Oh ja. »Das Haus der verlorenen Herzen«, das war einer der Konsaliks, die mir der Onkel, den ich wohl unter diesem Stichwort schon erwähnte, mal zu Weihnachten schenkte. Und den habe ich sogar gelesen. Es ging um einen jungen deutschen Arzt, der von der Mafia gekidnapt wurde und in einer geheimen Mafia-Herzklinik für sehr reiche Leute, die dafür viel Geld zahlten (an die Mafia), Herztransplantationen durchführen mußte. Was er nicht wußte, war, daß die Mafia die Spenderherzen von lebendigen jungen Männern stammten, die sich eigentlich für die Fremdenlegion melden wollten, aber von der Mafia getäuscht wurden. Weil ihm die Mafia ein Leben im Luxus ermöglichte und er sich in die Tochter des Mafia-Bosses verliebt hatte, machte der Arzt mit. Als er aber hinter die Geschichte mit den ermordeten Organspendern kam, wollte er nicht mehr - dann hat ihn die Mafia mit der Drohung, seiner Geliebten (der Mafia-Boss-Tochter) zum Weitermachen gezwungen, bis ihnen irgendwann mit Hilfe des Butlers die Flucht vor der Mafia gelang.
An den Rest der Geschichte kann ich mich nicht mehr erinnern - aber ich glaube, es hatte irgendwie irgendwas mit der Mafia zu tun!

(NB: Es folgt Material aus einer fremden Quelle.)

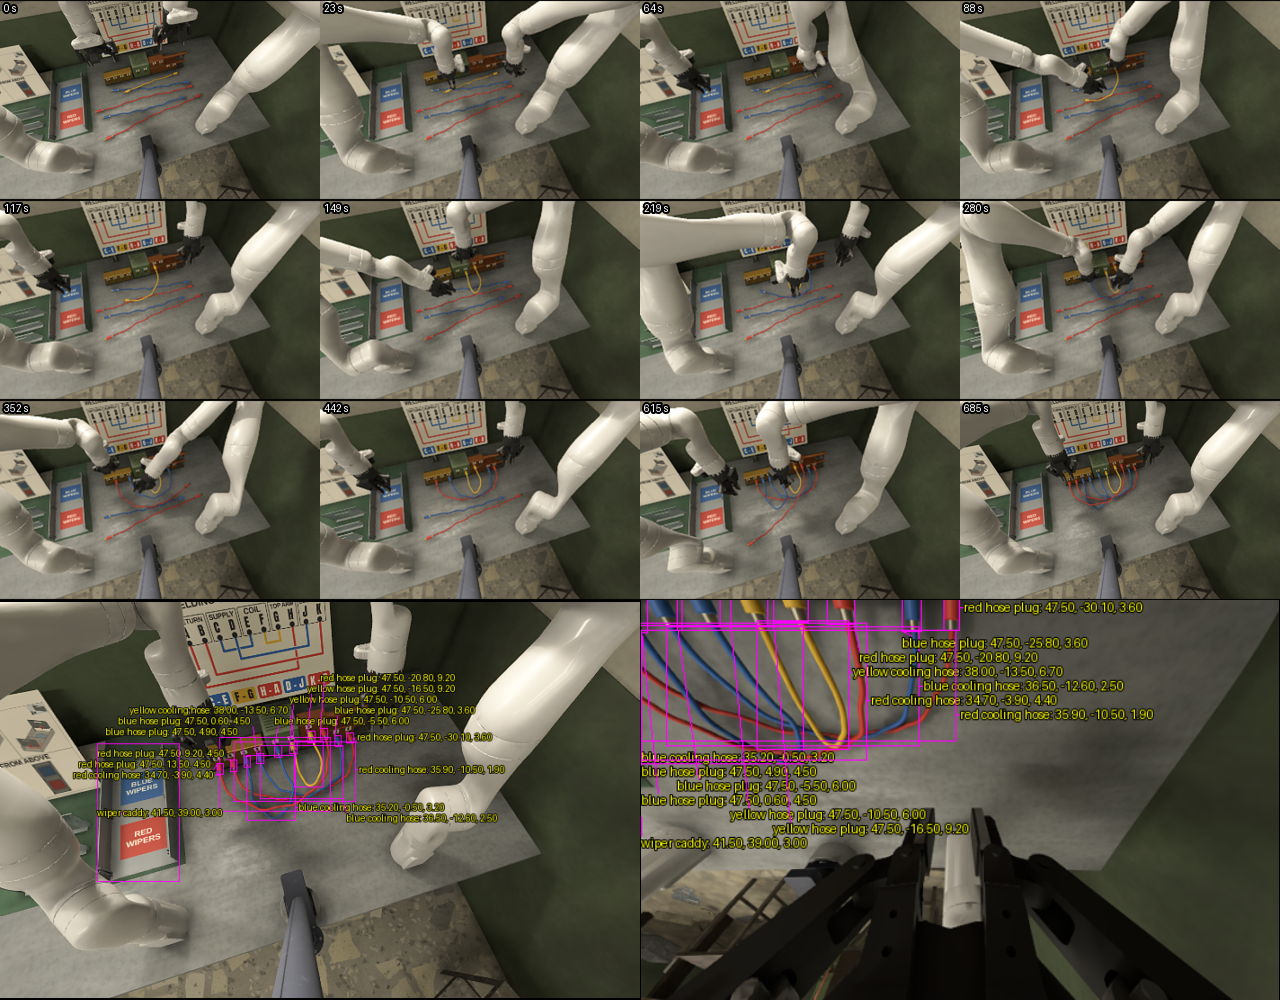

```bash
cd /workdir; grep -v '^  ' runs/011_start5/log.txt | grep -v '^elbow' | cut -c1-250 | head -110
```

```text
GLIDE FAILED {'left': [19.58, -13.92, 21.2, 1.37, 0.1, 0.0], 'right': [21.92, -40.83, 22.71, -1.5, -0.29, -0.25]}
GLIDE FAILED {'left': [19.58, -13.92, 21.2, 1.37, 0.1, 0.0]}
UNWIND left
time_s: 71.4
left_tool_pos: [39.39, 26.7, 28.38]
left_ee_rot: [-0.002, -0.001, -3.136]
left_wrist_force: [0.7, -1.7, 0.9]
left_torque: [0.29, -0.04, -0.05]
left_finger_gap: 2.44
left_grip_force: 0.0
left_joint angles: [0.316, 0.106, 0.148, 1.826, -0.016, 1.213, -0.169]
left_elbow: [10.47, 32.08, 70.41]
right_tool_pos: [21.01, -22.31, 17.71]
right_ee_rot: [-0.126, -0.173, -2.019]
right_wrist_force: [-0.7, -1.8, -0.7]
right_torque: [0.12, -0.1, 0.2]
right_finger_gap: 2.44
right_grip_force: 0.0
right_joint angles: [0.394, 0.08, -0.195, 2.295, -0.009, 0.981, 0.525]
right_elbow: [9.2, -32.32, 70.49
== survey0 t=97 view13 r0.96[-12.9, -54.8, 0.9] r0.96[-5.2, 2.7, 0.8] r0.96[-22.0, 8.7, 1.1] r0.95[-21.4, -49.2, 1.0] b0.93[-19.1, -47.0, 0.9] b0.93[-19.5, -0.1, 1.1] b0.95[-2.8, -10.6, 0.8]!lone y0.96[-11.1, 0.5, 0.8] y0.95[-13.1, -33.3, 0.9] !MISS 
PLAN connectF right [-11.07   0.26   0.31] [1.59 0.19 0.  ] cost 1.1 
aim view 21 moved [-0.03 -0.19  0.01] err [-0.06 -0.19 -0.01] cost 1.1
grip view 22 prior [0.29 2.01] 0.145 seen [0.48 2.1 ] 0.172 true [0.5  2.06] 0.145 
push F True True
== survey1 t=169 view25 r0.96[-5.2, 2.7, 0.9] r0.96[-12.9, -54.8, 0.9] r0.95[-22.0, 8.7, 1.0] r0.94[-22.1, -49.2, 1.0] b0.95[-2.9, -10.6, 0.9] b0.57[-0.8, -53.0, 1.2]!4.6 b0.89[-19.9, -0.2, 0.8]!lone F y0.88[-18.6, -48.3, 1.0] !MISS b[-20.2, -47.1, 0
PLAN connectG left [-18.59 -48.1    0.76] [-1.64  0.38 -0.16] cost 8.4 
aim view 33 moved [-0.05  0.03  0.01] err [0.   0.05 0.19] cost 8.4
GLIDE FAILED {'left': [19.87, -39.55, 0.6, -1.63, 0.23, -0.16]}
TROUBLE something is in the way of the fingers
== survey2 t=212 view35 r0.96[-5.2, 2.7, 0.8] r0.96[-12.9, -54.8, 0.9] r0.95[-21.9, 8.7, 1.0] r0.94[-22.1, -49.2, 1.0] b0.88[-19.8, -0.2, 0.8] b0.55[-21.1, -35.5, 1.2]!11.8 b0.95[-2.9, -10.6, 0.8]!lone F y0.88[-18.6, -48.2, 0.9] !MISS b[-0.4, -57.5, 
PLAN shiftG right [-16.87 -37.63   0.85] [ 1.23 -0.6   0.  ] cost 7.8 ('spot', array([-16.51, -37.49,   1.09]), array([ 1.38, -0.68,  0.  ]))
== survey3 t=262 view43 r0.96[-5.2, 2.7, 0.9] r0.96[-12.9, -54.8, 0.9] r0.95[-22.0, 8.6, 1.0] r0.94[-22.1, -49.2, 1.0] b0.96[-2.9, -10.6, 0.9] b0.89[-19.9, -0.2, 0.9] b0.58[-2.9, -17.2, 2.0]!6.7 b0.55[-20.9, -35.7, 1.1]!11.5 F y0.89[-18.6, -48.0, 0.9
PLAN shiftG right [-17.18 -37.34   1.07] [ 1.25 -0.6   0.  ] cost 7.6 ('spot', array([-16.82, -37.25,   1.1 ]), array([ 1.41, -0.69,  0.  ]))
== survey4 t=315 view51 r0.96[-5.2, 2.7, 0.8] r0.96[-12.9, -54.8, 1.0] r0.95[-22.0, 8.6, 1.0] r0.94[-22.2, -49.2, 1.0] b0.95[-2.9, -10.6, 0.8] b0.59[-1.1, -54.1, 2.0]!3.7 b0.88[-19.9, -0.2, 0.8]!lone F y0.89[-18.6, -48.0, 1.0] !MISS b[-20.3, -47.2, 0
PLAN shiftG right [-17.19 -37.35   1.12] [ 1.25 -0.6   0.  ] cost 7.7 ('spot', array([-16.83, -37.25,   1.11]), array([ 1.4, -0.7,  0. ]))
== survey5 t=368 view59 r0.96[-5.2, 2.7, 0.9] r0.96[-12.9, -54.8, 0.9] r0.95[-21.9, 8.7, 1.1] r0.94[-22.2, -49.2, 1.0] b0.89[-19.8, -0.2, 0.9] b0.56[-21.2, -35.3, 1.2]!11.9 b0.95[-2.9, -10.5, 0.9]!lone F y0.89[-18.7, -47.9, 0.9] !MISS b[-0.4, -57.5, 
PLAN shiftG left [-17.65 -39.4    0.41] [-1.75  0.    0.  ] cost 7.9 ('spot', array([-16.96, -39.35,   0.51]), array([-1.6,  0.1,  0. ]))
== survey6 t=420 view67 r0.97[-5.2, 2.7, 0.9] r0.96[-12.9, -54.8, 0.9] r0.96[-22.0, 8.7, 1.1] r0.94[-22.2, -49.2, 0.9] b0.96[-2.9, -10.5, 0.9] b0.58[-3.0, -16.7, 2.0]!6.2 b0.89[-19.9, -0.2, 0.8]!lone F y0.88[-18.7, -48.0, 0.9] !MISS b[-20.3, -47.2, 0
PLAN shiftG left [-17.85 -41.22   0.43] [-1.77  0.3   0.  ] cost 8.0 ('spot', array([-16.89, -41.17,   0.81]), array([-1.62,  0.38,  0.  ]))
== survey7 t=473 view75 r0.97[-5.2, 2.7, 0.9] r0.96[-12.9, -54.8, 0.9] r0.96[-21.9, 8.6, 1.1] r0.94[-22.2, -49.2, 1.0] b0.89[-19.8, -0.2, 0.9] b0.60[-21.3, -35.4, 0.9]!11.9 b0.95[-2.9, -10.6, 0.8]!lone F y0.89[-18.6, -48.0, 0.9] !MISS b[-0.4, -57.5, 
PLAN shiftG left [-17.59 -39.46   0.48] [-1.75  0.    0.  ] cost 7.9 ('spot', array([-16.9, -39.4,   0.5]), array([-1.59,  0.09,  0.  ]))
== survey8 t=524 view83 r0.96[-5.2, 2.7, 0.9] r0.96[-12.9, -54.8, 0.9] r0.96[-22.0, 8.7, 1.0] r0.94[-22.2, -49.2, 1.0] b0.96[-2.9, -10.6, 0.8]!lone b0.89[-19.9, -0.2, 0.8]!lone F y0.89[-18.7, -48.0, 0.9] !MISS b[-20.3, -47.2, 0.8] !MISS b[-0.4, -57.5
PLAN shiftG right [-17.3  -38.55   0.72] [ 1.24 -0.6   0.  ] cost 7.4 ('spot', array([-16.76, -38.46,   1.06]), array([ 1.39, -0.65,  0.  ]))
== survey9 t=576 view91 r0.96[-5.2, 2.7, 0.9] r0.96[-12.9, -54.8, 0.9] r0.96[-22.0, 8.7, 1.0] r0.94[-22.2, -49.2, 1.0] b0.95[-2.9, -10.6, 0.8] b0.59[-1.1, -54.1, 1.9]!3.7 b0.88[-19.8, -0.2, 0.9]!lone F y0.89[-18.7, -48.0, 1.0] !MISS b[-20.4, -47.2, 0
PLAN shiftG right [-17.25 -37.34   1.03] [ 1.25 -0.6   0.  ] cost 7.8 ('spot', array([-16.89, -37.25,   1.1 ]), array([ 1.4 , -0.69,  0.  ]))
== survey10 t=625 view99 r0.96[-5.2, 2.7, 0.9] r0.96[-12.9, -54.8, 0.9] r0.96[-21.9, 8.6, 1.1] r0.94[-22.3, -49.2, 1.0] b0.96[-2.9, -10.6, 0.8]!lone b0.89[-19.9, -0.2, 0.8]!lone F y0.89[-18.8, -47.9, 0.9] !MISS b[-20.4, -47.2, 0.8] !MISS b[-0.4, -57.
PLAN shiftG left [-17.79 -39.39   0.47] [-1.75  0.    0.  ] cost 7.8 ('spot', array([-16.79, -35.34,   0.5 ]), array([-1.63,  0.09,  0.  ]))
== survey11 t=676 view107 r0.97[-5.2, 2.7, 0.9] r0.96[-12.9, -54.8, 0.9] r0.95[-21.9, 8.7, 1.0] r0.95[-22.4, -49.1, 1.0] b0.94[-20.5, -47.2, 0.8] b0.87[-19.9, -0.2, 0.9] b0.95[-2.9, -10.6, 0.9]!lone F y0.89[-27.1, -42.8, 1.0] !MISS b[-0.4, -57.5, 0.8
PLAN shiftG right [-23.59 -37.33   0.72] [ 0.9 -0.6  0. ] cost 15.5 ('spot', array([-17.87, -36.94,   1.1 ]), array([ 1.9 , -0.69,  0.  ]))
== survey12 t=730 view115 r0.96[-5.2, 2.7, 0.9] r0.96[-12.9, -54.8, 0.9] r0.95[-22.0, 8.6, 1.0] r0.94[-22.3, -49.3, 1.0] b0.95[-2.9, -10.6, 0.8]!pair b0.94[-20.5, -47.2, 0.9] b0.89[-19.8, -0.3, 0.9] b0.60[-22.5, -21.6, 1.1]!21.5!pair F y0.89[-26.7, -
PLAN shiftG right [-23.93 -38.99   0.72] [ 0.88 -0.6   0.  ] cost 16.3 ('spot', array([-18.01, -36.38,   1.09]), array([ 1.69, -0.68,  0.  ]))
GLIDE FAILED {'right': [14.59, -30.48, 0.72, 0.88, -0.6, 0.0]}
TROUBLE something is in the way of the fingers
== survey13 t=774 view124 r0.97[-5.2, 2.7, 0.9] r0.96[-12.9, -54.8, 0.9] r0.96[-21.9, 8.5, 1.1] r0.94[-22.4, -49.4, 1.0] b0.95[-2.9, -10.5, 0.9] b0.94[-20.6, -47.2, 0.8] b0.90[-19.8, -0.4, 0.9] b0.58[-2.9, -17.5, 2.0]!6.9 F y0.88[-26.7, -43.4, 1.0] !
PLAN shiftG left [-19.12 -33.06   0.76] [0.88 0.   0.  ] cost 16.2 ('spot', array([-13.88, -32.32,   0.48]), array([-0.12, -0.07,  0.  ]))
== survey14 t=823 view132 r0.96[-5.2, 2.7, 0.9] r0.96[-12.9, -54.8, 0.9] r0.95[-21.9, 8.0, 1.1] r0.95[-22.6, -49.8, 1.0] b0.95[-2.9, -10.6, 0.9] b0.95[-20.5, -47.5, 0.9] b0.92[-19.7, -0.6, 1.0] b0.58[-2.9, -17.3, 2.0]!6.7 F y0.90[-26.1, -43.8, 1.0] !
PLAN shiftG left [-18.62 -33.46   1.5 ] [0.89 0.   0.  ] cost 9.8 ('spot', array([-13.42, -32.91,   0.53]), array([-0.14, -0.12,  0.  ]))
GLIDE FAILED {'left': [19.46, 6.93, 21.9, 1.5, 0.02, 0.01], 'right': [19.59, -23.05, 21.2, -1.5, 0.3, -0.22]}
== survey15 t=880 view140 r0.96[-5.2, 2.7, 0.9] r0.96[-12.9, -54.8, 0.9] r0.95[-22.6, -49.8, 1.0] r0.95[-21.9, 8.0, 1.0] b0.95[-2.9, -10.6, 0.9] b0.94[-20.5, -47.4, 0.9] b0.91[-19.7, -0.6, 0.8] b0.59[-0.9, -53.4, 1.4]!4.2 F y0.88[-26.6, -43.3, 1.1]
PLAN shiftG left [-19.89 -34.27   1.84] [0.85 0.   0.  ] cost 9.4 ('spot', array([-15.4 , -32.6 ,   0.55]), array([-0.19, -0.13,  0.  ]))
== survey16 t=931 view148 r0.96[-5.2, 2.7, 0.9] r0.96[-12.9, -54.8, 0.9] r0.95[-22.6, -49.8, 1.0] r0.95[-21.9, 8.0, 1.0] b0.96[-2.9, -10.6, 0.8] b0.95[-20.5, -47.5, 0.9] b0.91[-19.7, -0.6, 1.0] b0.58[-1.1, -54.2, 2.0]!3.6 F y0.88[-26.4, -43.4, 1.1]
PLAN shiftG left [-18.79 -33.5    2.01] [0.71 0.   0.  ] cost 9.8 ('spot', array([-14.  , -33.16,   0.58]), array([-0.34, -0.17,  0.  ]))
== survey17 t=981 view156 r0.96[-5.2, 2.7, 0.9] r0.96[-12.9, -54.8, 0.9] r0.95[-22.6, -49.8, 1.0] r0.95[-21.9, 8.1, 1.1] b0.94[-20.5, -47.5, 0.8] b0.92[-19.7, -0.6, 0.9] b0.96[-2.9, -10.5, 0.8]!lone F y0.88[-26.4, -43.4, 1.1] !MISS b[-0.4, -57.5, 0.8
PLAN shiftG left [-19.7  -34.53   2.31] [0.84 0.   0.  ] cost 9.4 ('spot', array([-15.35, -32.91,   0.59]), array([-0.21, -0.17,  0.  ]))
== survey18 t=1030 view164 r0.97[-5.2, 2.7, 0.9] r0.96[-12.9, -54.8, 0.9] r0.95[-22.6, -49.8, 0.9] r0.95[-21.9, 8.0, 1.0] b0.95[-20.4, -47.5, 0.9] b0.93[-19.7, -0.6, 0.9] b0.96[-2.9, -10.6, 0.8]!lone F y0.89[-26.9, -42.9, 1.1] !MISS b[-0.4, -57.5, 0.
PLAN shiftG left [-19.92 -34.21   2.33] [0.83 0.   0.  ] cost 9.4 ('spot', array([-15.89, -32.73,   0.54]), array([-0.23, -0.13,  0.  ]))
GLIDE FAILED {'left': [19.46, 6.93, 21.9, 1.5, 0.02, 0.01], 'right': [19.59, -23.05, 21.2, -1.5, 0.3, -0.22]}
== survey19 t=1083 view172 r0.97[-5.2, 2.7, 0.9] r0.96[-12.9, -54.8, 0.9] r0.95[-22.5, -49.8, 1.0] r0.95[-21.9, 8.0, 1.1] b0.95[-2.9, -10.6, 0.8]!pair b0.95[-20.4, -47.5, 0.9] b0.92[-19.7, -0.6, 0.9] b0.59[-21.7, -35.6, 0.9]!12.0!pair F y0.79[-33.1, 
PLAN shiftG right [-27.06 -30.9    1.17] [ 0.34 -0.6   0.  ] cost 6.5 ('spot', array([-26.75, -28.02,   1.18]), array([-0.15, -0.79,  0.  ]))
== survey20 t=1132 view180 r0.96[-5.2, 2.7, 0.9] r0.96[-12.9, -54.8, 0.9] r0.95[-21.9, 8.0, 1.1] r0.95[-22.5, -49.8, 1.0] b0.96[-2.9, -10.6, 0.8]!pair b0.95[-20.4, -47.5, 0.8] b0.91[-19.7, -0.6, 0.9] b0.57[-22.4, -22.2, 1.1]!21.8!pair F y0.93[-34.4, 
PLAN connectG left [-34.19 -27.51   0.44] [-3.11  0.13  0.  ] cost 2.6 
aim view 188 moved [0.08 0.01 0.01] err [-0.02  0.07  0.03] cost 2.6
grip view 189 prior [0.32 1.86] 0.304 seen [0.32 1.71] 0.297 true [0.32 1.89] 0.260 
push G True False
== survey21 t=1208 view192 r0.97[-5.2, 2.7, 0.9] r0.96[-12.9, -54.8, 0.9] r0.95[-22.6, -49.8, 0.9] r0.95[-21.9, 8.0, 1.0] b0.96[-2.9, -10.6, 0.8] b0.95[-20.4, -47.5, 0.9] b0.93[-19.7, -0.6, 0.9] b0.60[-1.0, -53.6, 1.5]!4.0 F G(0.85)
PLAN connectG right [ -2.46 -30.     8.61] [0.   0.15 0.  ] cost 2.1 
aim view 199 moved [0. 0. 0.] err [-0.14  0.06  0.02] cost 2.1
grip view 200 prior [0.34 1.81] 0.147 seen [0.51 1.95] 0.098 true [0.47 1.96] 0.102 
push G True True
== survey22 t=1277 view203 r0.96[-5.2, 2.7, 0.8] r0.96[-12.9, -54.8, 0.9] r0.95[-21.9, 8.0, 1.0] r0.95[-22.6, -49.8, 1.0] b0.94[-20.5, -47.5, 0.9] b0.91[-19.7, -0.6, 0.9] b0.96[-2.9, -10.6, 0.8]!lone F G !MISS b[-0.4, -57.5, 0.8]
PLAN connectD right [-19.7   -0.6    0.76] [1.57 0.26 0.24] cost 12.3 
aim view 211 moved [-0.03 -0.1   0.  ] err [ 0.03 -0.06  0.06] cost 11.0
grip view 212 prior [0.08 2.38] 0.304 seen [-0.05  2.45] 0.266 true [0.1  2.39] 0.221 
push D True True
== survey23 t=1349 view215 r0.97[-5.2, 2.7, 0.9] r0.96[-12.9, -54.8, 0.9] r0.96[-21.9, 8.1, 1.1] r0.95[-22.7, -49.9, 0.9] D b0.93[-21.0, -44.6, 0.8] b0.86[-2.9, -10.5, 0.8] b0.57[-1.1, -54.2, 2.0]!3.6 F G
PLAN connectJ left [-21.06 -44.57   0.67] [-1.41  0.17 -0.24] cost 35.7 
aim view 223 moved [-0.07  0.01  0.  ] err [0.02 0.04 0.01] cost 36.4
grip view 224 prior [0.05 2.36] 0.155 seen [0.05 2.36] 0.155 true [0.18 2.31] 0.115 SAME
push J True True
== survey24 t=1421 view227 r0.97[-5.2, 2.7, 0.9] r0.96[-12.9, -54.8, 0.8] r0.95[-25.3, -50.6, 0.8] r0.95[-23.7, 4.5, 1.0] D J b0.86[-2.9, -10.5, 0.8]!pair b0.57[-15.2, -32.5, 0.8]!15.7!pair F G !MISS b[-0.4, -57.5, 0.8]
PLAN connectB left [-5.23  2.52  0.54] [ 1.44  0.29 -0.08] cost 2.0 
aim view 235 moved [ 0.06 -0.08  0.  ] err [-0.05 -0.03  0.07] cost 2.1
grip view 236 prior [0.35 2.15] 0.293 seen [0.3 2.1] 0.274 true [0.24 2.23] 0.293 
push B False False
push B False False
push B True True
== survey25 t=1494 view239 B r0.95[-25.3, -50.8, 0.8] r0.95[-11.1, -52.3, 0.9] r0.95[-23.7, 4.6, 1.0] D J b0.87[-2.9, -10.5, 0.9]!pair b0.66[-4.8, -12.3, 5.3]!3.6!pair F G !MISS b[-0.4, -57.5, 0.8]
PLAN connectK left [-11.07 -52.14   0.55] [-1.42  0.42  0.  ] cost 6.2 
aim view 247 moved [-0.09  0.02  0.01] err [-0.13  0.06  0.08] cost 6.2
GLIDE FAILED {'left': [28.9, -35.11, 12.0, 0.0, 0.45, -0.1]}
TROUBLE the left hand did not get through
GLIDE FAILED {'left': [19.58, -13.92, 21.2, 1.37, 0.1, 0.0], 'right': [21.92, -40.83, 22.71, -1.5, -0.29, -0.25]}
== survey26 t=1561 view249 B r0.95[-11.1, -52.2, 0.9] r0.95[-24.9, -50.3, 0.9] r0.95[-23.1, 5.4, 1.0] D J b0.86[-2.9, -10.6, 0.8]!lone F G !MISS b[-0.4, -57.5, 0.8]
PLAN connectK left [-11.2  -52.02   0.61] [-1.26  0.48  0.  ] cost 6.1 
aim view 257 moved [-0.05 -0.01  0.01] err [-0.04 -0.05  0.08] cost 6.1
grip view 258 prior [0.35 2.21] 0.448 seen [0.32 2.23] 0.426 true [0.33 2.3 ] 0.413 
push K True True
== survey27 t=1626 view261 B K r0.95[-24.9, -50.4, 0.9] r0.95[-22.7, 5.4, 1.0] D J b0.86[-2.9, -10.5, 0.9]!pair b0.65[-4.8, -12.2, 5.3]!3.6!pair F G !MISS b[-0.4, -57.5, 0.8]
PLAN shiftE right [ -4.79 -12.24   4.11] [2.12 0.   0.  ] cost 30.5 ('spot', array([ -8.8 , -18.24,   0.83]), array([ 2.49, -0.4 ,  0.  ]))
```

kiki schrieb am 10.10. 2007 um 12:30:51 Uhr zu

Konsalik

Bewertung: 1 Punkt(e)

Den Konsalik habe ich mal getroffen, Ende der 70er Jahre. Er erschien in der Bücherabteilung des Quelle-Kaufhauses in meiner Heimatstadt zu einer Signierstunde. Da ich neugierig darauf war, so einem berühmten Autoren einmal persönlich zu begegnen, kaufte ich eines seiner Bücher (eine billige Taschenbuchausgabe - man muß ja nicht gleich über die Stränge schlagen) und reihte mich in die Schlange der Verehrer ein.

Mann, war ich enttäuscht. Ich hatte ein fesches Auftreten und eine tolle Erscheinung erwartet vom Schreiber so vieler aufregender Geschichten, aber der Anblick war alles andere als glamourös. Ein kleiner dicklicher Typ spätmittleren Alters, mit Halbglatze und einem aufgedunsenen roten Alkoholikergesicht. Die Ernüchterung war groß, und ich habe danach nie mehr übertriebenen Respekt für sogenannte »Medien-Persönlichkeiten« aufbringen können.

Das Buch, signiert, habe ich übrigens immer noch irgendwo auf einem Regal stehen. Ich habe es sogar gelesen. Einmal.

Ahmet Styck Maria Demet Schorsch Francois d'Brünzi schrieb am 15.6. 2010 um 02:59:27 Uhr zu

Konsalik

Bewertung: 1 Punkt(e)

Die verdächtigen Gegenstände

Höchst verdächtige Dinge spiegeln und bebildern die Annahmen des Spätstrukturalisten Heinz G. Konsalik, die dieser in seinem Werk »Ein toter Taucher nimmt kein Gold« (Originaltitel: Aurum Magellanis avec Major Edward Kalloway et la Mer) vertreten hat. Dieses vom Diskurs her stark theoretisch untermauerte und ideengeschichtlich opulent aufbereitete Romanwerk, das mit weitest ausschweifenden sprachlichen Adäquatismen operiert, verstört den Leser nachhaltig und vermag jegliches Vermeinen über Konsaliks Vergangenheit in den dreißiger Jahren des zwanzigsten Jahrhunderts schlagartig zum Verstummen zu bringen. Die vom Autor selbst als »Nachhall des Punk« ausgerufene Parole »Echt, ihr müsst mal Kacke mampfenwurde seinerzeit (1980 bis ca. Ende 1982) verfahrenstheoretisch von Obermonerl Zwei (2) im Hinblick auf gesellschaftsbildende Prozesse strukturell weitmaschig verbreitet und angereichert durch verschiedene zeittypische Sottisen.

(Jack Legatio, Adelheid Fröhler 2010)

Liamara schrieb am 16.5. 2000 um 23:14:42 Uhr zu

Konsalik

Bewertung: 4 Punkt(e)

Oh Mann, der Focus ist sooo peinlich! In ihrem Heft vom 8. Mai schreiben sie hier:

»Heinz G. Konsalik ist nach Karl May und John Sinclair der meistgelesene Autor Deutschlands

John Sinclair ist kein Autor, ihr Deppen vom Focus. Der Autor von John Sinclair heisst Jason Dark.